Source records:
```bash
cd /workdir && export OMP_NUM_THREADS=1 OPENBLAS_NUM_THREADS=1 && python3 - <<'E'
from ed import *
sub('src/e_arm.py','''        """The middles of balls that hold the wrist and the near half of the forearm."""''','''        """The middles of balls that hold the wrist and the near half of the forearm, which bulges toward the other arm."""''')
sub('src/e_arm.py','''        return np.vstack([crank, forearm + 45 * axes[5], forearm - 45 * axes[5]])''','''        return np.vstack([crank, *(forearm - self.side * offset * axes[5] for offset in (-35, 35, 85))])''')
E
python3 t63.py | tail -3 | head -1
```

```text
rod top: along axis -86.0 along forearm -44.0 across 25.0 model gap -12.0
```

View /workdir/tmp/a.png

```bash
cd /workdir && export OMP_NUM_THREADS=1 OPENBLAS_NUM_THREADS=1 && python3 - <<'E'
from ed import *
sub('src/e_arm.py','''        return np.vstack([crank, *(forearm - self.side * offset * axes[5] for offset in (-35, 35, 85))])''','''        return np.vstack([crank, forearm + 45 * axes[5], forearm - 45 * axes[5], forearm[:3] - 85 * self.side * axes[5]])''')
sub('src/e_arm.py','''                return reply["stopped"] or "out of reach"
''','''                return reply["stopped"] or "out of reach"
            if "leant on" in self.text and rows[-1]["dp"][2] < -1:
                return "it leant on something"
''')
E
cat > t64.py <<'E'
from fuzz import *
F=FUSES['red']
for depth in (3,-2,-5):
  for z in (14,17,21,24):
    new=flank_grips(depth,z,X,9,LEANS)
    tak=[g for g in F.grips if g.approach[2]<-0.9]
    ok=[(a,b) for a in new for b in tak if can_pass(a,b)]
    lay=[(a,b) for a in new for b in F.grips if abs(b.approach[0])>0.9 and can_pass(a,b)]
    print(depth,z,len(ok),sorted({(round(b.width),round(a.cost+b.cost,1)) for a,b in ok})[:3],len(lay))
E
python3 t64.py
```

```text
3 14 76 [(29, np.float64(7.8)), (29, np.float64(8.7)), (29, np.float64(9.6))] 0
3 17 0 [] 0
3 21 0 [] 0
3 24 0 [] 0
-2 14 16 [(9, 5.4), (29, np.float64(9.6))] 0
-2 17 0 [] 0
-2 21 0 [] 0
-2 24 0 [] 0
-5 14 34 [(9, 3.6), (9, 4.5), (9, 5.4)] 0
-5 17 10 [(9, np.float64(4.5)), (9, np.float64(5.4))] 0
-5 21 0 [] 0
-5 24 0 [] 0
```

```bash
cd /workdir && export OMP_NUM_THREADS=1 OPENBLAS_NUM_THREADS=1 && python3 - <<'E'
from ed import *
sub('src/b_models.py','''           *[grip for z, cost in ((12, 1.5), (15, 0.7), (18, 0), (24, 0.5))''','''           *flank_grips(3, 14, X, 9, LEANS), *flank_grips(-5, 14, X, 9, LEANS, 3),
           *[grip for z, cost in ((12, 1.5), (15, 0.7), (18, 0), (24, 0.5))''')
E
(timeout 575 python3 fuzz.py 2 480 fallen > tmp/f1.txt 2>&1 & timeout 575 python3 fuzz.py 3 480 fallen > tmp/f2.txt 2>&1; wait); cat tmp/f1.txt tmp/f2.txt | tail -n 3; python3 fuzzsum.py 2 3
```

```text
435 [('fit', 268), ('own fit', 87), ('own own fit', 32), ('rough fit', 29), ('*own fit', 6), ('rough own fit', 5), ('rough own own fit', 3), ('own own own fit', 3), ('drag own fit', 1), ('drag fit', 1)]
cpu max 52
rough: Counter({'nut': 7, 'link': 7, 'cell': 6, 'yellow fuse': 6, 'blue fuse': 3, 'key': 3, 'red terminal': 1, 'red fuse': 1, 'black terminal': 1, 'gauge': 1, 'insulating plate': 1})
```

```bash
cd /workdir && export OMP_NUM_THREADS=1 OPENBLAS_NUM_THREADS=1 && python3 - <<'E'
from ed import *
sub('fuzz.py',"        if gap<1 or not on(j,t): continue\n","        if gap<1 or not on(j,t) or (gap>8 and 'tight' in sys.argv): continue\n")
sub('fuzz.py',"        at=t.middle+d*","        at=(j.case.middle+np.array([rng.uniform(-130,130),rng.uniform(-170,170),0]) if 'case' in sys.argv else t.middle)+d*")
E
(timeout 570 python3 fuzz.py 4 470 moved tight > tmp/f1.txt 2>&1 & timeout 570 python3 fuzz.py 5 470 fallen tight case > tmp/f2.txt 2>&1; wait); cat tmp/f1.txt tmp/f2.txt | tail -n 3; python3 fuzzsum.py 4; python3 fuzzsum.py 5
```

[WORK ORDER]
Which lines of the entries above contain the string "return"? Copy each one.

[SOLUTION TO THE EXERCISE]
sub('src/e_arm.py','''        return np.vstack([crank, forearm + 45 * axes[5], forearm - 45 * axes[5]])''','''        return np.vstack([crank, *(forearm - self.side * offset * axes[5] for offset in (-35, 35, 85))])''')
sub('src/e_arm.py','''        return np.vstack([crank, *(forearm - self.side * offset * axes[5] for offset in (-35, 35, 85))])''','''        return np.vstack([crank, forearm + 45 * axes[5], forearm - 45 * axes[5], forearm[:3] - 85 * self.side * axes[5]])''')
sub('src/e_arm.py','''                return reply["stopped"] or "out of reach"
''','''                return reply["stopped"] or "out of reach"
                return "it leant on something"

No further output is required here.